Role
User Research
Product Strategy
UI Design
Interaction Design
Usability Testing
Tools
Figjam
Notion
Maze
Figma
Otter
Timeline
5 weeks
Users don’t understand the value of cold shower therapy and are unsure where to start on their journey. They are feeling a lack of meaningful progress cues and information disclosure.
The Solution
By emphasizing the cold water challenge day-to-day progress, and helping ease the user into a more guided meditative headspace we were able to increase the user's buy-in to the Wim Hof overall experience.
Usability Review
To help us better understand the product, we conducted a usability review to identify pain points and wow moments in the existing experience.
Business & User frustrations
Following a usability review we defined the primary and secondary business and user frustrations
Primary Frustration
When new users are being onboarded with the beginning 20-day cold water showering exercises, they are facing an issue with lack of information disclosure and meaningful progress cues. This results in a increased rate of abandonment during the initial exercises, and ultimately reduced conversion to paid users.
Competitor Benchmarking
With a usability review complete, we moved on to competitor benchmarking to help us identify standards in competitor products that could be used to improve the existing experience.
Problem Space
Combining our initial usability review and competitor benchmarking helped us identify the problem space to begin ideation.
Who is affected by the problem?
New & returning users are affected by the problem.
What is the problem?
Users don’t understand the value of cold shower therapy and are unsure where to start on their journey. They are feeling a lack of meaningful progress cues and information disclosure.

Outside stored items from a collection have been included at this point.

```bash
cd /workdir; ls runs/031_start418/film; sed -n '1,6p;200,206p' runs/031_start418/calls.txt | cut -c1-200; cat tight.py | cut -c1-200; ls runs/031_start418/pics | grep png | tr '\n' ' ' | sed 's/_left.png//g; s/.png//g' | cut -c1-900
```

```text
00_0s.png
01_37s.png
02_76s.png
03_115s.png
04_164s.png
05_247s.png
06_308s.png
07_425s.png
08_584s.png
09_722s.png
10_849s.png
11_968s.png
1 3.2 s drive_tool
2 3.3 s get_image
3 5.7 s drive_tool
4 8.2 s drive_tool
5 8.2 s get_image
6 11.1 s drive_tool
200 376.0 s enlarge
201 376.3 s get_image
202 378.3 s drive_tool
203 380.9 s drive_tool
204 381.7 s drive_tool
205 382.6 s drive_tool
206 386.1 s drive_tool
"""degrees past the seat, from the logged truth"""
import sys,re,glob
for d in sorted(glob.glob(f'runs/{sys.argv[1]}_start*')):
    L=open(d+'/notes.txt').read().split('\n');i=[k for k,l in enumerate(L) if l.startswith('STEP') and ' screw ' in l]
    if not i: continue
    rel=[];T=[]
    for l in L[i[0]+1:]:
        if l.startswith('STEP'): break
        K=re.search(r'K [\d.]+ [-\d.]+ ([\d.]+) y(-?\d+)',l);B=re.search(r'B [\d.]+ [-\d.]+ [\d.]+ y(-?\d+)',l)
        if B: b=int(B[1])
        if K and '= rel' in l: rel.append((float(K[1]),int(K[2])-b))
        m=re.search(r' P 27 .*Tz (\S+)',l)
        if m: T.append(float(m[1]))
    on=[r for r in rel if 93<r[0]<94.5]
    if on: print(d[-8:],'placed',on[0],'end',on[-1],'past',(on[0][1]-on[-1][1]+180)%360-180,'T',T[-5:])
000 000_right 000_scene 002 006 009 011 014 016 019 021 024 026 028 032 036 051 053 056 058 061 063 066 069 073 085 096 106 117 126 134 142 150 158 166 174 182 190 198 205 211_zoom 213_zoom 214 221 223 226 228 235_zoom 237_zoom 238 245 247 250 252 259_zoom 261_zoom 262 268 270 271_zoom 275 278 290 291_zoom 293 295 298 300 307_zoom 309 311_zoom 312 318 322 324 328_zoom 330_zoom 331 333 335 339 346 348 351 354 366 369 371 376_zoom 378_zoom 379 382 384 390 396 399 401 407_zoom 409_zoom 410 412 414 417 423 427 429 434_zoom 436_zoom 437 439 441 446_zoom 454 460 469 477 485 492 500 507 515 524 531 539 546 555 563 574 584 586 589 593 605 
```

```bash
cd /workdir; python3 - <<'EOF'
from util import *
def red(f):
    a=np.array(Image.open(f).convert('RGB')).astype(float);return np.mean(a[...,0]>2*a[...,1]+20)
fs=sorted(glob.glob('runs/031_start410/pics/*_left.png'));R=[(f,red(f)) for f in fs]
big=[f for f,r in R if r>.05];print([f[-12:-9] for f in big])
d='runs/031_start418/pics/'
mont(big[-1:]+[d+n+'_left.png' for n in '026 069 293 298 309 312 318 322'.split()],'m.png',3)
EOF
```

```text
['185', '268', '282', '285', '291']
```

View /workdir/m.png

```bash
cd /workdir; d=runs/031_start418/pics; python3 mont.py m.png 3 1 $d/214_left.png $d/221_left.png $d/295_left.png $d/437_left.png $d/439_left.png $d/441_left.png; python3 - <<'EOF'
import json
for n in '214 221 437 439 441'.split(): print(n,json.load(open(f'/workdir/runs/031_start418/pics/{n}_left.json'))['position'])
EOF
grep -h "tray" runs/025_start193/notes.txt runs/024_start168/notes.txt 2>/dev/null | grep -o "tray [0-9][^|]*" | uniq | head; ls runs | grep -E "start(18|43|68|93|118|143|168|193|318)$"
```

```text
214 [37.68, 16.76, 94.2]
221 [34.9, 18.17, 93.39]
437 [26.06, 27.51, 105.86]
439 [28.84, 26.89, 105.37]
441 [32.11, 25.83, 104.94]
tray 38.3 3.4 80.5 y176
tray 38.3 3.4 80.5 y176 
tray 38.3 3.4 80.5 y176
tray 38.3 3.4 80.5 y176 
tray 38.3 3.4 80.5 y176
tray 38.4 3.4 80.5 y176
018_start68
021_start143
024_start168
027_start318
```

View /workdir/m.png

Where does the problem occur?
• On the 20 Day Cold Water Shower Settings Screen
• On the 20 Day Cold Water Timer Screen
• On the 20 Day Cold Water Completion/Results Screen
When does the problem occur?
• When choosing a difficulty setting
• When interacting with the timer before & during the shower
• After you finish the shower and conclude the activity
Why does the problem occur?
• Activity settings are too unrestricted (too many CTA)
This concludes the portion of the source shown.